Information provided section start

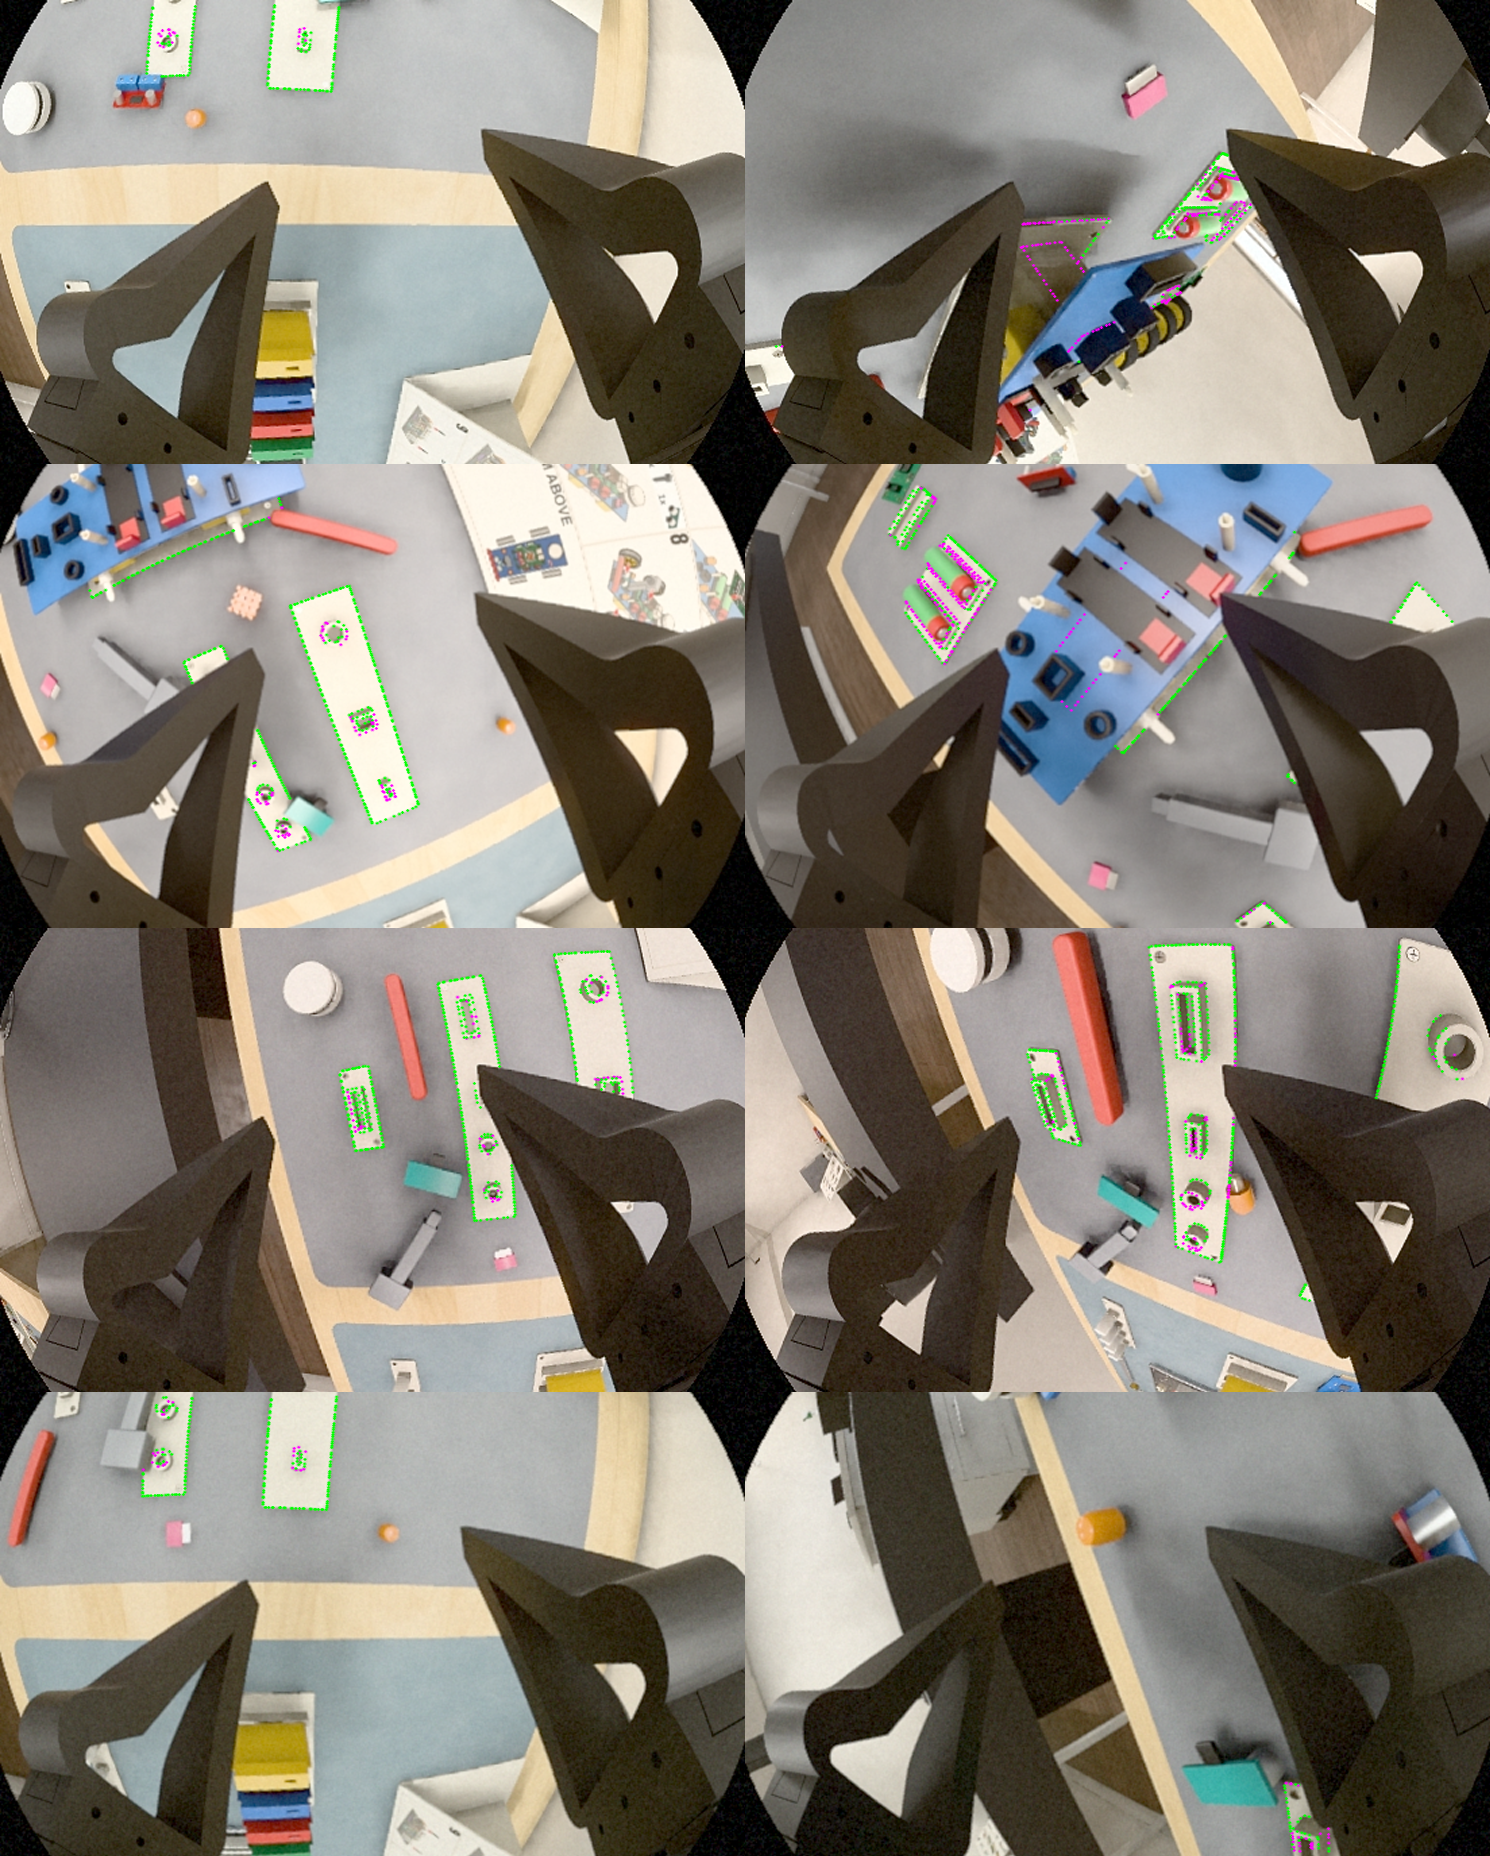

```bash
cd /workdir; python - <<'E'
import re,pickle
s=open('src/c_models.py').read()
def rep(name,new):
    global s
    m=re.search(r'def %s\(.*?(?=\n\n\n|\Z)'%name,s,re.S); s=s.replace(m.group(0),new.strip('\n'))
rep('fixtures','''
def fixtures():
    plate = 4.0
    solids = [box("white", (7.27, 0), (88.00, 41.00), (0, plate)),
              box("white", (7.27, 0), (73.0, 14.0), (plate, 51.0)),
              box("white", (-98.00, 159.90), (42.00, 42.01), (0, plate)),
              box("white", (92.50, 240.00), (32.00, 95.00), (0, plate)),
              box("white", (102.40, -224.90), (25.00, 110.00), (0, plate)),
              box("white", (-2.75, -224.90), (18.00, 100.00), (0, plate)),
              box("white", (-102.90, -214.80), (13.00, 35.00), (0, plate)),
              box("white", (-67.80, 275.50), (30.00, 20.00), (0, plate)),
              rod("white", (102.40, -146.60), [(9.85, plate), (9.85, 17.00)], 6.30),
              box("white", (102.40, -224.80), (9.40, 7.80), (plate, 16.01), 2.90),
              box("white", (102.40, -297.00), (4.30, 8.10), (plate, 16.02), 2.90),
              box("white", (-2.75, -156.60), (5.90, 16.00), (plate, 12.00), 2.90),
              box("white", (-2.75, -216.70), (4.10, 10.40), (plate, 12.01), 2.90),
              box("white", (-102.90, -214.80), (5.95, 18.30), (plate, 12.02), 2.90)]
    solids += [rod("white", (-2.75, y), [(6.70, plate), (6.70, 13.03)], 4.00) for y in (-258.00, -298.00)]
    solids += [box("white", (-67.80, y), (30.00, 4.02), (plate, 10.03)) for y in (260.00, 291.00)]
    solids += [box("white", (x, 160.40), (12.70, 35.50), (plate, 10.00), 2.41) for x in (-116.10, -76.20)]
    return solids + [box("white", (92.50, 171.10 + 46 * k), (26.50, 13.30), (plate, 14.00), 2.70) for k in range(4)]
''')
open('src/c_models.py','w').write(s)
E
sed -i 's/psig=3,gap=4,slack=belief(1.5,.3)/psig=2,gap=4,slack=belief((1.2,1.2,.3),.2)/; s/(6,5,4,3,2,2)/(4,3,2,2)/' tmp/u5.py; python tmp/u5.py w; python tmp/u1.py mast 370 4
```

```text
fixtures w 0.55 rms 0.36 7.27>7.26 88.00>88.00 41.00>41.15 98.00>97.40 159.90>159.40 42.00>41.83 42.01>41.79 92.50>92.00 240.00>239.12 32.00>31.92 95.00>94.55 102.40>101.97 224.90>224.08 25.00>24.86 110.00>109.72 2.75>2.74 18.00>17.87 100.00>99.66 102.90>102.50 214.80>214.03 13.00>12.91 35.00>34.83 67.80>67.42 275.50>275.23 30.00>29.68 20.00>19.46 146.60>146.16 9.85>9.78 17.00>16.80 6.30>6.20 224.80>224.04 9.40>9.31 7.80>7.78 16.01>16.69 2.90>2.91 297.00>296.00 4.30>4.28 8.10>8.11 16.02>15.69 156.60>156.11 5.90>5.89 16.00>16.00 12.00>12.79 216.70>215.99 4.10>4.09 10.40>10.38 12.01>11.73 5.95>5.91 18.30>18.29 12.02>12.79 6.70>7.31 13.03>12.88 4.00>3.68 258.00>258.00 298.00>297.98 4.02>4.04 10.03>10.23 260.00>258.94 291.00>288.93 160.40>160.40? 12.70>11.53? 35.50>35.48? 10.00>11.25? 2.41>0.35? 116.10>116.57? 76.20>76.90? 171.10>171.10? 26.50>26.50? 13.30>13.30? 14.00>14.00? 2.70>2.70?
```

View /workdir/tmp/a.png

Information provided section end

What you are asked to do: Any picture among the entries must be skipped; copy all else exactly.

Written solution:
```bash
cd /workdir; python - <<'E'
import re,pickle
s=open('src/c_models.py').read()
def rep(name,new):
    global s
    m=re.search(r'def %s\(.*?(?=\n\n\n|\Z)'%name,s,re.S); s=s.replace(m.group(0),new.strip('\n'))
rep('fixtures','''
def fixtures():
    plate = 4.0
    solids = [box("white", (7.27, 0), (88.00, 41.00), (0, plate)),
              box("white", (7.27, 0), (73.0, 14.0), (plate, 51.0)),
              box("white", (-98.00, 159.90), (42.00, 42.01), (0, plate)),
              box("white", (92.50, 240.00), (32.00, 95.00), (0, plate)),
              box("white", (102.40, -224.90), (25.00, 110.00), (0, plate)),
              box("white", (-2.75, -224.90), (18.00, 100.00), (0, plate)),
              box("white", (-102.90, -214.80), (13.00, 35.00), (0, plate)),
              box("white", (-67.80, 275.50), (30.00, 20.00), (0, plate)),
              rod("white", (102.40, -146.60), [(9.85, plate), (9.85, 17.00)], 6.30),
              box("white", (102.40, -224.80), (9.40, 7.80), (plate, 16.01), 2.90),
              box("white", (102.40, -297.00), (4.30, 8.10), (plate, 16.02), 2.90),
              box("white", (-2.75, -156.60), (5.90, 16.00), (plate, 12.00), 2.90),
              box("white", (-2.75, -216.70), (4.10, 10.40), (plate, 12.01), 2.90),
              box("white", (-102.90, -214.80), (5.95, 18.30), (plate, 12.02), 2.90)]
    solids += [rod("white", (-2.75, y), [(6.70, plate), (6.70, 13.03)], 4.00) for y in (-258.00, -298.00)]
    solids += [box("white", (-67.80, y), (30.00, 4.02), (plate, 10.03)) for y in (260.00, 291.00)]
    solids += [box("white", (x, 160.40), (12.70, 35.50), (plate, 10.00), 2.41) for x in (-116.10, -76.20)]
    return solids + [box("white", (92.50, 171.10 + 46 * k), (26.50, 13.30), (plate, 14.00), 2.70) for k in range(4)]
''')
open('src/c_models.py','w').write(s)
E
sed -i 's/psig=3,gap=4,slack=belief(1.5,.3)/psig=2,gap=4,slack=belief((1.2,1.2,.3),.2)/; s/(6,5,4,3,2,2)/(4,3,2,2)/' tmp/u5.py; python tmp/u5.py w; python tmp/u1.py mast 370 4
```

```text
fixtures w 0.55 rms 0.36 7.27>7.26 88.00>88.00 41.00>41.15 98.00>97.40 159.90>159.40 42.00>41.83 42.01>41.79 92.50>92.00 240.00>239.12 32.00>31.92 95.00>94.55 102.40>101.97 224.90>224.08 25.00>24.86 110.00>109.72 2.75>2.74 18.00>17.87 100.00>99.66 102.90>102.50 214.80>214.03 13.00>12.91 35.00>34.83 67.80>67.42 275.50>275.23 30.00>29.68 20.00>19.46 146.60>146.16 9.85>9.78 17.00>16.80 6.30>6.20 224.80>224.04 9.40>9.31 7.80>7.78 16.01>16.69 2.90>2.91 297.00>296.00 4.30>4.28 8.10>8.11 16.02>15.69 156.60>156.11 5.90>5.89 16.00>16.00 12.00>12.79 216.70>215.99 4.10>4.09 10.40>10.38 12.01>11.73 5.95>5.91 18.30>18.29 12.02>12.79 6.70>7.31 13.03>12.88 4.00>3.68 258.00>258.00 298.00>297.98 4.02>4.04 10.03>10.23 260.00>258.94 291.00>288.93 160.40>160.40? 12.70>11.53? 35.50>35.48? 10.00>11.25? 2.41>0.35? 116.10>116.57? 76.20>76.90? 171.10>171.10? 26.50>26.50? 13.30>13.30? 14.00>14.00? 2.70>2.70?
```

View /workdir/tmp/a.png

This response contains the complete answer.